Taylor felt a twinge of guilt. Her father adored Maddie, but she wondered if she was taking advantage of his devotion. By drawing constantly on his support and help, was she keeping him from finding a woman he could share his life with?
She tossed her backpack on the coffee table and flopped down beside her friend. “Where’s Edna?”
“Mom’s got her. Tomorrow’s a field trip to a local farm, and Mom’s on spring vacation, so she said she’d chaperone.”
Taylor lowered her voice. “Maddie’s already asleep?”
“For a good hour. She was exhausted.”
“Dad told you what happened?”
“He said she had a generalized tonic-clonic seizure.”
Samantha’s medical training made it so easy to talk to her. Taylor was always grateful not to have to mince words. “Maybe it was an anomaly,” she said.
Samantha nodded. “It’s hard to know.”
Normally Taylor might have treated herself to a glass of wine after a long day, but Samantha didn’t drink, and the two women were such old friends that if Samantha had wanted anything else, she would have gotten it.
“She seemed okay?” Taylor probed.
“A little disoriented. I don’t think she got much homework done.”
“I’ll have to call her teacher. They try not to give homework over the weekend. Maybe Maddie can make up whatever she didn’t do on Saturday.”
Samantha was half lying, half sitting, with her dark hair spread against the back of the old sofa. She was of mixed ancestry, as if the continents of the world had huddled together at her creation. Her father had been half Korean, half African-American. Her mother’s heritage was unknown but likely European. Samantha’s face was long and elegant, her huge eyes slightly tilted, her hair wild, her complexion the color of almonds. She wasn’t classically beautiful, and exotic was too charged a word to describe her. She was distinctive, extraordinary. At twenty-nine, she’d already lived harder and faster than most people twice her age.
“Maddie told me she talked to Jeremy,” she said.
“Did she tell you what they talked about?” Taylor didn’t even try to mask a grimace.
“She told him about the seizure. She said he asked a lot of questions.”

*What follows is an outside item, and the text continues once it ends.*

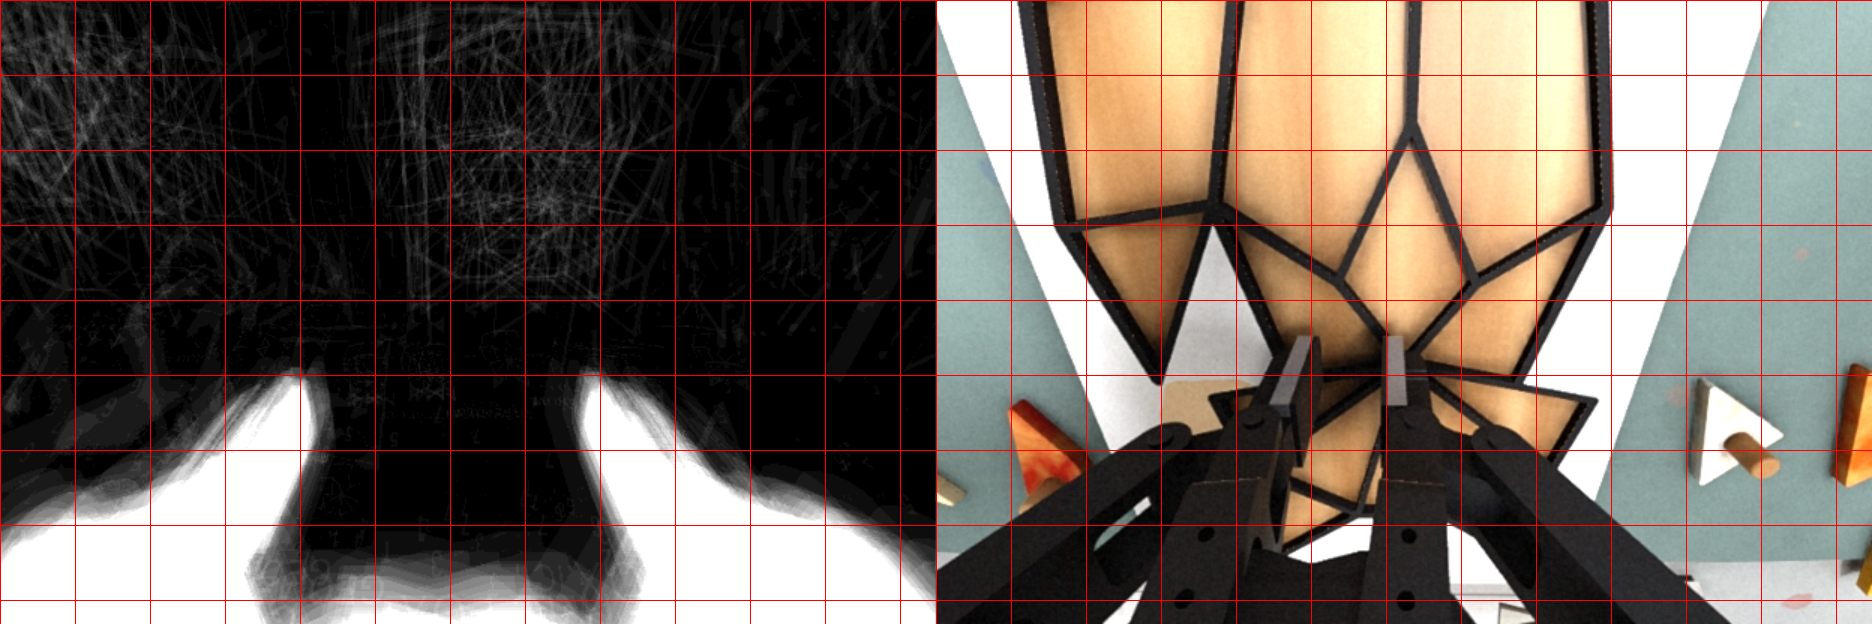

“He’s good at questions. It makes him feel involved, like he’s actually participating in her life.”
“By my standards, sweet pea, he’s Father of the Year. He pays child support, and puts money aside for her college.”
There was something to be said for that. Samantha refused to even discuss Edna’s father, who she claimed was completely out of the picture. In contrast, last year, after one of his songs had sold to a recording company, Jeremy had sent Taylor an unexpected bonus check to sock away for emergencies. Taylor had to give the man some credit.
“Getting checks is great,” she said. “But he’s around just enough to remind Maddie that she has a father, and gone just enough to make her yearn for a real one.”